#74 - Digit factorial chains
The number 145 is well known for the property that the sum of the factorial of its digits is equal to 145: \[1! + 4! + 5! = 1 + 24 + 120 = 145\]
Perhaps less well known is 169, in that it produces the longest chain of numbers that link back to 169; it turns out that there are only three such loops that exist: \[\begin{aligned} & 169 \rightarrow 363601 \rightarrow 1454 \rightarrow 169 \\ & 871 \rightarrow 45361 \rightarrow 871 \\ & 872 \rightarrow 45362 \rightarrow 872 \end{aligned}\]
It is not difficult to prove that EVERY starting number will eventually get stuck in a loop. For example, \[\begin{aligned} & 69 \rightarrow 363600 \rightarrow 1454 \rightarrow 169 \rightarrow 363601\,(\rightarrow 1454) \\ & 78 \rightarrow 45360 \rightarrow 871 \rightarrow 45361\,(\rightarrow 871) \\ & 540 \rightarrow 145\,(\rightarrow 145) \end{aligned}\]
Starting with 69 produces a chain of five non-repeating terms, but the longest non-repeating chain with a starting number below one million is sixty terms.
How many chains, with a starting number below one million, contain exactly sixty non-repeating terms?
To calculate the digit factorial sum, I’ll be taking a mathematical approach, instead of converting to string and iterating, as that could slow things down.
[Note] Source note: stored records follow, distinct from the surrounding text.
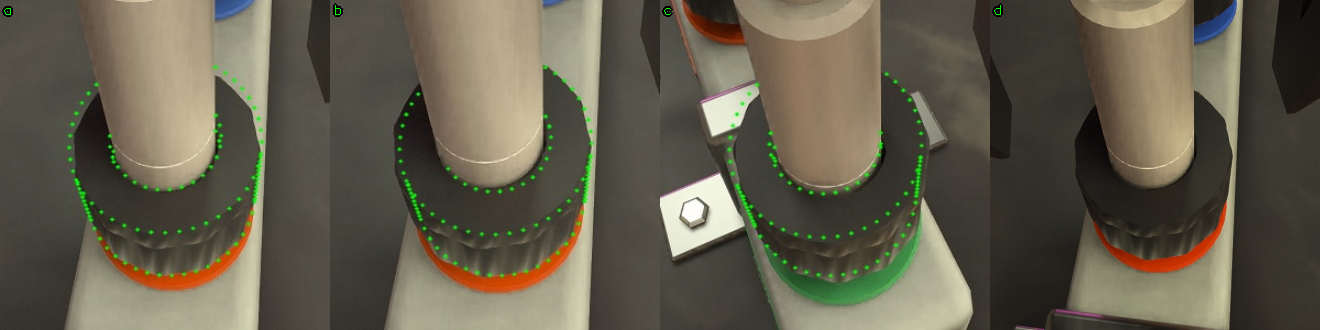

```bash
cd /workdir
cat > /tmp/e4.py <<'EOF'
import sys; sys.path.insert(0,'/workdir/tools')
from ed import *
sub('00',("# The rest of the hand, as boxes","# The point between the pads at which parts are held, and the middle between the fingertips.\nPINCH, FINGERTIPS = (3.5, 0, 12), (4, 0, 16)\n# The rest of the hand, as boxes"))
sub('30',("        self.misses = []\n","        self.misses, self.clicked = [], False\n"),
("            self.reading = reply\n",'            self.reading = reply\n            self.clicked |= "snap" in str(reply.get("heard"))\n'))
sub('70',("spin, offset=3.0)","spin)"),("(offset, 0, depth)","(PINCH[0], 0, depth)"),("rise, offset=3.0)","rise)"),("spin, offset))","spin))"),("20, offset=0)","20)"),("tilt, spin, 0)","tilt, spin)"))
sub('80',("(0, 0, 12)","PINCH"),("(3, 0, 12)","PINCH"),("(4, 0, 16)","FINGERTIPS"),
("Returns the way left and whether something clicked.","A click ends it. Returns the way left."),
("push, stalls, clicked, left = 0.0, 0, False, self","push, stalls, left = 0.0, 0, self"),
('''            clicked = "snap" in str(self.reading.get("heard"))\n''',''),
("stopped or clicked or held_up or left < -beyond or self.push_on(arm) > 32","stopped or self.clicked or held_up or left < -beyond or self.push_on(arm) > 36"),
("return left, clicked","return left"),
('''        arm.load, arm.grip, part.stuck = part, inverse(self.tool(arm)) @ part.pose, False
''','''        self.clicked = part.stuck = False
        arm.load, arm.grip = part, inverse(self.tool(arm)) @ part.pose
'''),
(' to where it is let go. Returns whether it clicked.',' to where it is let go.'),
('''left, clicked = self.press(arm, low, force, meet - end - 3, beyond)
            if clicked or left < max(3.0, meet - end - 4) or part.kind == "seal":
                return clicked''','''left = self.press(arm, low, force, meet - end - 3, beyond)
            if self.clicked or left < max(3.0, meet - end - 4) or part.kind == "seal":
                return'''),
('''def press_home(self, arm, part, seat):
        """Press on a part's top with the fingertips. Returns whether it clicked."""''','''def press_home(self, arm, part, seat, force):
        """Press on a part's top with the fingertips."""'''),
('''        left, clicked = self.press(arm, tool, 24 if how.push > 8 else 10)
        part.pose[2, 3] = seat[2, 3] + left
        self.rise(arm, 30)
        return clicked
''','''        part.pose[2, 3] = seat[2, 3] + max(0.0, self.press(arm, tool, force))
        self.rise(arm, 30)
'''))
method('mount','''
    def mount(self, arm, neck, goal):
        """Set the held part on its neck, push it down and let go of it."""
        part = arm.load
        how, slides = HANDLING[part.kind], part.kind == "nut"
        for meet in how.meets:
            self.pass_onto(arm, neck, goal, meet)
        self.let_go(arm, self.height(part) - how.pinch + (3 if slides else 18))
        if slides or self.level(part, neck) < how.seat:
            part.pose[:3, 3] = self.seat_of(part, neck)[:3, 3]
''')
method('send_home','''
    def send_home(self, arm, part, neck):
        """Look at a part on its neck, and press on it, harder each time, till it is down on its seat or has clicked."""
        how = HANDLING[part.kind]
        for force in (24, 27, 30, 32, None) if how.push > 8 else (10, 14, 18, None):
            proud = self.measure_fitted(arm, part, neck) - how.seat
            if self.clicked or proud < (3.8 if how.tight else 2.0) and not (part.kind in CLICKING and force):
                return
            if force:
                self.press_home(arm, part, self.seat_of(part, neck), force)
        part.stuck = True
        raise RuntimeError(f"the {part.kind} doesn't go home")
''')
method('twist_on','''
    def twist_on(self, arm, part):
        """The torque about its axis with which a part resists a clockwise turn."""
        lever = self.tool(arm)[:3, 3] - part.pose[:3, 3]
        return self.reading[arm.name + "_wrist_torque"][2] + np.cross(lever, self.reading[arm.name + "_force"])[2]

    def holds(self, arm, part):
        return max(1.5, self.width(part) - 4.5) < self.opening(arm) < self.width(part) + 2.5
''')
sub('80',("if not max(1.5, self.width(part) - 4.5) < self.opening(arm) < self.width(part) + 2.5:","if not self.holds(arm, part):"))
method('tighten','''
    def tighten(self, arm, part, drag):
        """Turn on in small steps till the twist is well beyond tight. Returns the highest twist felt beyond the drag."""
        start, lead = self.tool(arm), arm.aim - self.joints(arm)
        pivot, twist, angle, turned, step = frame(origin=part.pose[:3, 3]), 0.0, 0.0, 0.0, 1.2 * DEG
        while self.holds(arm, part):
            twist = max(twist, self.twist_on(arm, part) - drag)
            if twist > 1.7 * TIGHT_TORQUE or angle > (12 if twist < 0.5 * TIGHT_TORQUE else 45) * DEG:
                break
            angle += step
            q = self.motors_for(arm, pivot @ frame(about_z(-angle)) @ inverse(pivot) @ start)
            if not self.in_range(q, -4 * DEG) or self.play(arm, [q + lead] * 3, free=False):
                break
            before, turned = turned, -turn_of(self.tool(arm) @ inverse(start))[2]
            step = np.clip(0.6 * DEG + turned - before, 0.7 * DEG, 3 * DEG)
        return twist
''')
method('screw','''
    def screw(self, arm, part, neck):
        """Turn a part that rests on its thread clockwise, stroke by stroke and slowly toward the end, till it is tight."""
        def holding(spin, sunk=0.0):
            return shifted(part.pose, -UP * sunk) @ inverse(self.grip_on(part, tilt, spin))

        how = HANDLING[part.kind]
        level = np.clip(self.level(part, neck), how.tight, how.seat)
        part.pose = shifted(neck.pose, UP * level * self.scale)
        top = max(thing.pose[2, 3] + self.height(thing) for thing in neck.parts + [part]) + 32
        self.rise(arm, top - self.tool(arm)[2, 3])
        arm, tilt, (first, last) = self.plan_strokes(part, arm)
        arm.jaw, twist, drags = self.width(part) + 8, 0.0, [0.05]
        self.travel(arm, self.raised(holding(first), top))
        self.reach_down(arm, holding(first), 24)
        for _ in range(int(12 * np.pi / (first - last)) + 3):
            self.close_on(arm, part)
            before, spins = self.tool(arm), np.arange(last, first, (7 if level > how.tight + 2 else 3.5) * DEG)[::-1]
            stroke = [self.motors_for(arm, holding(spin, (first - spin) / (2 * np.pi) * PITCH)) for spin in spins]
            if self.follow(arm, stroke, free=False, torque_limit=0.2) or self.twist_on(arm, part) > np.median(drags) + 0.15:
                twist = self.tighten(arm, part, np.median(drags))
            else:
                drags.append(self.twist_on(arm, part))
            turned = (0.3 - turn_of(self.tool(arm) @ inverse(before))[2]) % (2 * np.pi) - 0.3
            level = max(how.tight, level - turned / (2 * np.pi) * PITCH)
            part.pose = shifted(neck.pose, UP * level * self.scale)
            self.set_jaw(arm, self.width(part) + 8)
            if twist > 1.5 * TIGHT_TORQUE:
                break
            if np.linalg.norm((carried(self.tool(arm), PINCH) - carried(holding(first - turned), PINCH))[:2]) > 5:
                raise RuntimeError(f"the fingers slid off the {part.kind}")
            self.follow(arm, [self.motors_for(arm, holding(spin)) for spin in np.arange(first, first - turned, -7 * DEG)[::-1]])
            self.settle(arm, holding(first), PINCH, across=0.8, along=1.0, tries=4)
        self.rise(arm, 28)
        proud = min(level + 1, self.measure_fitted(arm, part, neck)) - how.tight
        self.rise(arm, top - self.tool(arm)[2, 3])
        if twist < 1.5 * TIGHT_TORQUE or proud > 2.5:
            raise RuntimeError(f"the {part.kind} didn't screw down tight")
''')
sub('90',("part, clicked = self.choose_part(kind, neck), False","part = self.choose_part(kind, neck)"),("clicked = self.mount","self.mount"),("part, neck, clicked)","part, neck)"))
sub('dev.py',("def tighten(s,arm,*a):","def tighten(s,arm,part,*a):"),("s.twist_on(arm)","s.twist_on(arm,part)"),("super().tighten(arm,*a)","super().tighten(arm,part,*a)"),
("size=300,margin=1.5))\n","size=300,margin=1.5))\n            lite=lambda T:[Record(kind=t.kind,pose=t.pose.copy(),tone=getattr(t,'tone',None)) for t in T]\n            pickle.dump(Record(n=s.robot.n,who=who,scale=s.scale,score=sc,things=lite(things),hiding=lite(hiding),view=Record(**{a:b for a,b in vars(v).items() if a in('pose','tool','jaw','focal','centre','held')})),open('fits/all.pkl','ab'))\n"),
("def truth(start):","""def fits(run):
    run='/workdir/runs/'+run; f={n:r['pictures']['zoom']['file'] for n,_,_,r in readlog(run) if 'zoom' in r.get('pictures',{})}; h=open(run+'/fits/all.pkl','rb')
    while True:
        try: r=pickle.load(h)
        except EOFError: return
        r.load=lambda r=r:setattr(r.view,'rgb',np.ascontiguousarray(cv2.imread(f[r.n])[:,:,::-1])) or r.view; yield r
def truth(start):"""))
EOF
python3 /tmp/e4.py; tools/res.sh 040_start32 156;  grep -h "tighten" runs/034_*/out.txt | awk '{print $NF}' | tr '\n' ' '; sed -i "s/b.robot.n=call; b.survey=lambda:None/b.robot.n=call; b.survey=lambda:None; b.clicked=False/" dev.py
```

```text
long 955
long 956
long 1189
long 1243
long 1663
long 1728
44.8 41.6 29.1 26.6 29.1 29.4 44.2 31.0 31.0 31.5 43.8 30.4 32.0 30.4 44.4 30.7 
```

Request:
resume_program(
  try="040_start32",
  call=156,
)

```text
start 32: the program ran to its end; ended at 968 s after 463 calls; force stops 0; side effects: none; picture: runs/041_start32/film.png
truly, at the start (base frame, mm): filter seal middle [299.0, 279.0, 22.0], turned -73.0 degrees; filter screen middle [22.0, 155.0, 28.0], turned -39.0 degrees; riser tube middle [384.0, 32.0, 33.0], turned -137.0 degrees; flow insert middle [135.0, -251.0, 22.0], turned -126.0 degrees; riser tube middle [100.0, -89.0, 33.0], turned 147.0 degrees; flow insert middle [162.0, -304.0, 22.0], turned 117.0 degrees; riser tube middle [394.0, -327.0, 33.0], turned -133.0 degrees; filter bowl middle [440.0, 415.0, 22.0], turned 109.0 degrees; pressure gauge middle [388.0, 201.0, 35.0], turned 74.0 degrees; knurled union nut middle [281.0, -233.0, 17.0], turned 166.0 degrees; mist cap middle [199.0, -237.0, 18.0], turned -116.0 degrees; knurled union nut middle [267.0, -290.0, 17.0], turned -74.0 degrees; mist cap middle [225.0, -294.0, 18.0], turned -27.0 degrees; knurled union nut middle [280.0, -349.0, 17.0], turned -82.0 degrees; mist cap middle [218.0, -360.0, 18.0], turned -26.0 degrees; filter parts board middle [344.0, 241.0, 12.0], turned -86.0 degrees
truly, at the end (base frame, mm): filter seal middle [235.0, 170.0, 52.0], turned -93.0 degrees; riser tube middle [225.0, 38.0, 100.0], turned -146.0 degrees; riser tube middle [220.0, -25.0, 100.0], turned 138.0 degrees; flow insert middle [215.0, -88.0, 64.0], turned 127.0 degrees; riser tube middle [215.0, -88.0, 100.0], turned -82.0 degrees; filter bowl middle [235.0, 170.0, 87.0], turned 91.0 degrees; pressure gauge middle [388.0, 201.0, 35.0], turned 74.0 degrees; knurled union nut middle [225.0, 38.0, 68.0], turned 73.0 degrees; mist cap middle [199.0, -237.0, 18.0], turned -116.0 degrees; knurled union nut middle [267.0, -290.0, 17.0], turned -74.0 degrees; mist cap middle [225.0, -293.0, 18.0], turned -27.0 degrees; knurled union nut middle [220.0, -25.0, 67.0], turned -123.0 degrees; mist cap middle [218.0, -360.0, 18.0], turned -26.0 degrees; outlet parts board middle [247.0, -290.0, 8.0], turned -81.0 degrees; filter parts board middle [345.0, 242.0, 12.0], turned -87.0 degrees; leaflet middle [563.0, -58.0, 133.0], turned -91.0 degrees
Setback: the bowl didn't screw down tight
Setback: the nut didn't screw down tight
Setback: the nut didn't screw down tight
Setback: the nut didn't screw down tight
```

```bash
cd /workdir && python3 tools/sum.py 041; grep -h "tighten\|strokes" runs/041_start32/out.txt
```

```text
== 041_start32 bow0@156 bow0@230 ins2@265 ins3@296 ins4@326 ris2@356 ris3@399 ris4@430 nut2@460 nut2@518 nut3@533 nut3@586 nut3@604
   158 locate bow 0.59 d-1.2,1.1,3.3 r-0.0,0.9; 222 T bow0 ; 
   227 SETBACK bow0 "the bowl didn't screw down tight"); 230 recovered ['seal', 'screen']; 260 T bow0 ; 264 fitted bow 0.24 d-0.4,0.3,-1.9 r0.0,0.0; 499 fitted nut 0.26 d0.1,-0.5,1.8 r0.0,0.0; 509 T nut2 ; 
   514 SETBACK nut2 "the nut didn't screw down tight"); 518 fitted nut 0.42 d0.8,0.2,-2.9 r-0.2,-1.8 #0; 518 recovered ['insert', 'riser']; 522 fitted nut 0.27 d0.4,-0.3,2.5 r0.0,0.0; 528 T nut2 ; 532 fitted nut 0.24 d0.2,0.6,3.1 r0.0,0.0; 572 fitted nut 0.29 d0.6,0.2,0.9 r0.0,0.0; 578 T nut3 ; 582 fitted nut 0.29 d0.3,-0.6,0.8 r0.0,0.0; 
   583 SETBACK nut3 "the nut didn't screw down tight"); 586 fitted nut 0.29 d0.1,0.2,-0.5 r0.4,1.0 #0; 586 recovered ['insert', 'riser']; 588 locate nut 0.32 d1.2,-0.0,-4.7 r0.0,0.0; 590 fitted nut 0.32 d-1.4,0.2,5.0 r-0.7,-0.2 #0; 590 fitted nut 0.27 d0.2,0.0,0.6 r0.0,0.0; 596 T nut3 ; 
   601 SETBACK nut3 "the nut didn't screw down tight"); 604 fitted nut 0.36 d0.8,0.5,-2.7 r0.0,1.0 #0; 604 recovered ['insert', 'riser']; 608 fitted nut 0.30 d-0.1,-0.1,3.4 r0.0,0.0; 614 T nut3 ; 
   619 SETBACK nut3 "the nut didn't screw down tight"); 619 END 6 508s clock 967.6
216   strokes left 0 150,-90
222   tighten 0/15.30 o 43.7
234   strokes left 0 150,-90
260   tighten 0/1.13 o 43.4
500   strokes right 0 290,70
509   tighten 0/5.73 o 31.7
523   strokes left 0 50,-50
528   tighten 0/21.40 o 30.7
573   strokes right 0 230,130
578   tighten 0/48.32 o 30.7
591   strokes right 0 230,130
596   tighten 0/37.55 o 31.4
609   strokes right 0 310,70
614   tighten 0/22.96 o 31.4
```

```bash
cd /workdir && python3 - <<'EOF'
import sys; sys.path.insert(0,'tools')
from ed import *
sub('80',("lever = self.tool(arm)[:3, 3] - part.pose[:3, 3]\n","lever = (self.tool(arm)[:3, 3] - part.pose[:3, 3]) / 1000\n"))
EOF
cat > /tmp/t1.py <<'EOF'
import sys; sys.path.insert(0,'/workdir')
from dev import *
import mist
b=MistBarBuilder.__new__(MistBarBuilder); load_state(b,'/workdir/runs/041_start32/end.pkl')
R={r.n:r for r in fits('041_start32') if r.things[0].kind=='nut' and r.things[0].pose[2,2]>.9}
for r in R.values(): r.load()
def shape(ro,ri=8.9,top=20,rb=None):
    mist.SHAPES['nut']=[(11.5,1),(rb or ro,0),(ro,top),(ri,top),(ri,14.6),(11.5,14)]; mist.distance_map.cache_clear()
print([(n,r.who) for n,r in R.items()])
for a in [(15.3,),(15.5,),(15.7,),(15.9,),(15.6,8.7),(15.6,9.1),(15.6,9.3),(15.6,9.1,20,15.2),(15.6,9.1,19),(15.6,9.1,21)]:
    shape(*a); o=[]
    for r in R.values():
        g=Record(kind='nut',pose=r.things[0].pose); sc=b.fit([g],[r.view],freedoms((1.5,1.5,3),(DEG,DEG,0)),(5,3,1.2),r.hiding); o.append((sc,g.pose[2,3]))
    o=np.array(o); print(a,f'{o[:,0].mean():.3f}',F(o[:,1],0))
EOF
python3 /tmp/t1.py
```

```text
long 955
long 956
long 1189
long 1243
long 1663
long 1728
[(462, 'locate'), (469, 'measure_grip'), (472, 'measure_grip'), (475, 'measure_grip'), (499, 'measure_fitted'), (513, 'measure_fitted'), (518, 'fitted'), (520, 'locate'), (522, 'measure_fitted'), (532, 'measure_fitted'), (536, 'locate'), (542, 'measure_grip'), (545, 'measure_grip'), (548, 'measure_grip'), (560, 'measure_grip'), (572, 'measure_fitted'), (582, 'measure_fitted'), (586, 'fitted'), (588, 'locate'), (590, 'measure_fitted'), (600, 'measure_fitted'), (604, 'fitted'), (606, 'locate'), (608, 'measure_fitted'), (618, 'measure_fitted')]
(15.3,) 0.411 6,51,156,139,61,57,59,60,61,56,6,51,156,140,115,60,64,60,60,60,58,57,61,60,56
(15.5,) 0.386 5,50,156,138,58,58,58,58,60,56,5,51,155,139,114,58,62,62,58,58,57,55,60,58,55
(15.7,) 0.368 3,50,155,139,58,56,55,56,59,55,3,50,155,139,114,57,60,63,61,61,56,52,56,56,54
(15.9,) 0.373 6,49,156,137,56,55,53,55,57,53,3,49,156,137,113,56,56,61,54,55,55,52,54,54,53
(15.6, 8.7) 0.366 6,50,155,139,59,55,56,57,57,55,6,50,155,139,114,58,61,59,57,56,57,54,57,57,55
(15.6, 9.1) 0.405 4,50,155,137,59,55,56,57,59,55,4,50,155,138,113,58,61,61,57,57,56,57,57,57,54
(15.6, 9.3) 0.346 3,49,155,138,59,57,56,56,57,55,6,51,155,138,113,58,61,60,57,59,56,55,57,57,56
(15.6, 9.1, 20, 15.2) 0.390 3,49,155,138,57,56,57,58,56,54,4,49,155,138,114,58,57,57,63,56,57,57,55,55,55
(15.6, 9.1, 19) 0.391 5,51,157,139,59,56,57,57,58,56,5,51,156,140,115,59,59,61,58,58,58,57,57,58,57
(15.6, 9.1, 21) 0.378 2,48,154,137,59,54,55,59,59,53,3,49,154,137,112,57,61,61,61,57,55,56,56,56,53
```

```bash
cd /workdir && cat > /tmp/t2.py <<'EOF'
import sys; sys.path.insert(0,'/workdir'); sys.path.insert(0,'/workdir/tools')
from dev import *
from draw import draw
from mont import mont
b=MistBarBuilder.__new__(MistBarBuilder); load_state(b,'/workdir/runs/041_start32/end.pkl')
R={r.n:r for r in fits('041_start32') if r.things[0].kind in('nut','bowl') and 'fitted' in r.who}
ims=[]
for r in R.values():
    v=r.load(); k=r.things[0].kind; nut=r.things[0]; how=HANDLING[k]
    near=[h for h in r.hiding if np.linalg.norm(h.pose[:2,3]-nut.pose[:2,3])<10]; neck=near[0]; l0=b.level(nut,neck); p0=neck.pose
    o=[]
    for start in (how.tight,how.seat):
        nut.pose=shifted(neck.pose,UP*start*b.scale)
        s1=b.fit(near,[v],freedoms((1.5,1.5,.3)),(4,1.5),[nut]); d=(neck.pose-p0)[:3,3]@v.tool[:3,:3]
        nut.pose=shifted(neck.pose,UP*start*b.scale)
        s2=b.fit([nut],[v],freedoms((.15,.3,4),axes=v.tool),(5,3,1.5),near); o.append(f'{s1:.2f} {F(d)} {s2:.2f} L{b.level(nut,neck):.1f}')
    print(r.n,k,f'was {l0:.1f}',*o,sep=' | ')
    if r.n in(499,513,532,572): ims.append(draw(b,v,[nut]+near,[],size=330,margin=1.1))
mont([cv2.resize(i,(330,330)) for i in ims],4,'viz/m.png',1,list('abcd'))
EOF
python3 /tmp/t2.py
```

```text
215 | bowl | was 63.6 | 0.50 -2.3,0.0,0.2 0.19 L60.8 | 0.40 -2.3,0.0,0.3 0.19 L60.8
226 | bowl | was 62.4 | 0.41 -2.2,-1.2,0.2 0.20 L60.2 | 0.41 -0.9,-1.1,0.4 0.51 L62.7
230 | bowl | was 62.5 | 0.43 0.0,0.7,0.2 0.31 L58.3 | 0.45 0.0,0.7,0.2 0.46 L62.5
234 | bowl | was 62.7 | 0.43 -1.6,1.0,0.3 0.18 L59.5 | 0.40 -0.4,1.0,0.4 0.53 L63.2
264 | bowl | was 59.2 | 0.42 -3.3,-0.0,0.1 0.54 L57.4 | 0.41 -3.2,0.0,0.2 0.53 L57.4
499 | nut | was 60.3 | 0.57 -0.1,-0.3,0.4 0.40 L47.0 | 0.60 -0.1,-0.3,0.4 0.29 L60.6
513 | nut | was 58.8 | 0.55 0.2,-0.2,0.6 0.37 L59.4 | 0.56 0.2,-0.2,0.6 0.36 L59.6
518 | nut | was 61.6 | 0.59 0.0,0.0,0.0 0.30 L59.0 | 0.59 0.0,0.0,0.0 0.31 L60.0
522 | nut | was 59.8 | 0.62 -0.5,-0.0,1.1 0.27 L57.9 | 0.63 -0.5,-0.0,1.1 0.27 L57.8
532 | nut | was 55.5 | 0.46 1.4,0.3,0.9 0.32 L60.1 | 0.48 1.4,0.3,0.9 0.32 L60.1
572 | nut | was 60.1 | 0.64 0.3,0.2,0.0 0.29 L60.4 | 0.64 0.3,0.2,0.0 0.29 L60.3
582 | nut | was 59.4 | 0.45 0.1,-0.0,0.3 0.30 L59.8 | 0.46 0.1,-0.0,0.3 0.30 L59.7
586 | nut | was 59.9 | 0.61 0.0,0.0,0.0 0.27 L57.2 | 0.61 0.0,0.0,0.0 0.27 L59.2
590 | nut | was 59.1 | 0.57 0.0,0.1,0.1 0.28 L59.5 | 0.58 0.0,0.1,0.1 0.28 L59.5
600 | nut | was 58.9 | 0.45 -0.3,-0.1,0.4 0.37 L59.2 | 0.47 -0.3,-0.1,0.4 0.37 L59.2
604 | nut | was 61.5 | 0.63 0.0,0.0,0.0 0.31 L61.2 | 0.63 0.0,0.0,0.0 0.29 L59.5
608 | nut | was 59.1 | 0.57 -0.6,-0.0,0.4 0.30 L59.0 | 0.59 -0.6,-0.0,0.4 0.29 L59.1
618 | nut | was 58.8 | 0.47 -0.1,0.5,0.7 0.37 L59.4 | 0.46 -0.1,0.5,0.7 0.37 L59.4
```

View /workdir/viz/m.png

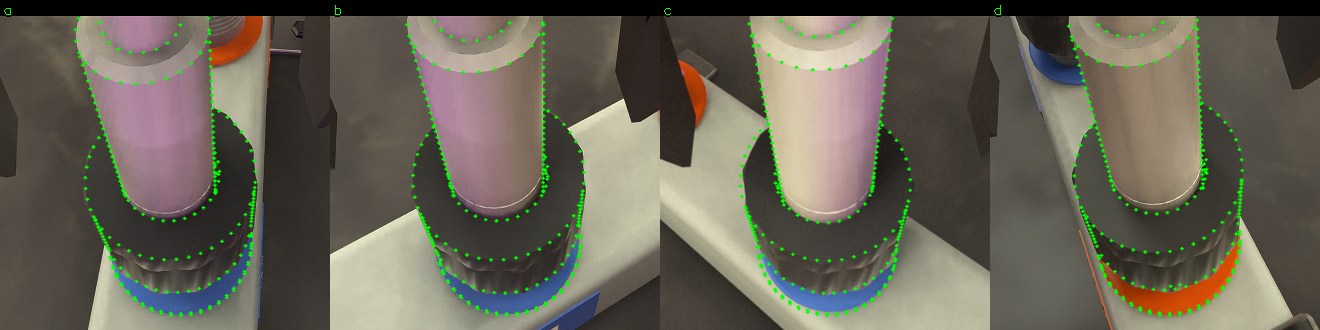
The ones digit in a number $n$ is obtained through $n\mod 10$. Meanwhile, $\lfloor n/10 \rfloor$ will delete the last digit. Using these two operations we can go through each digit without converting to a string.
Because we are dealing with chains, during calculation of the current chain, anytime we encounter a number whose chain length has already been calculated, we can immediately stop calculation and add the length. This drastically reduces the number of computations we need to do.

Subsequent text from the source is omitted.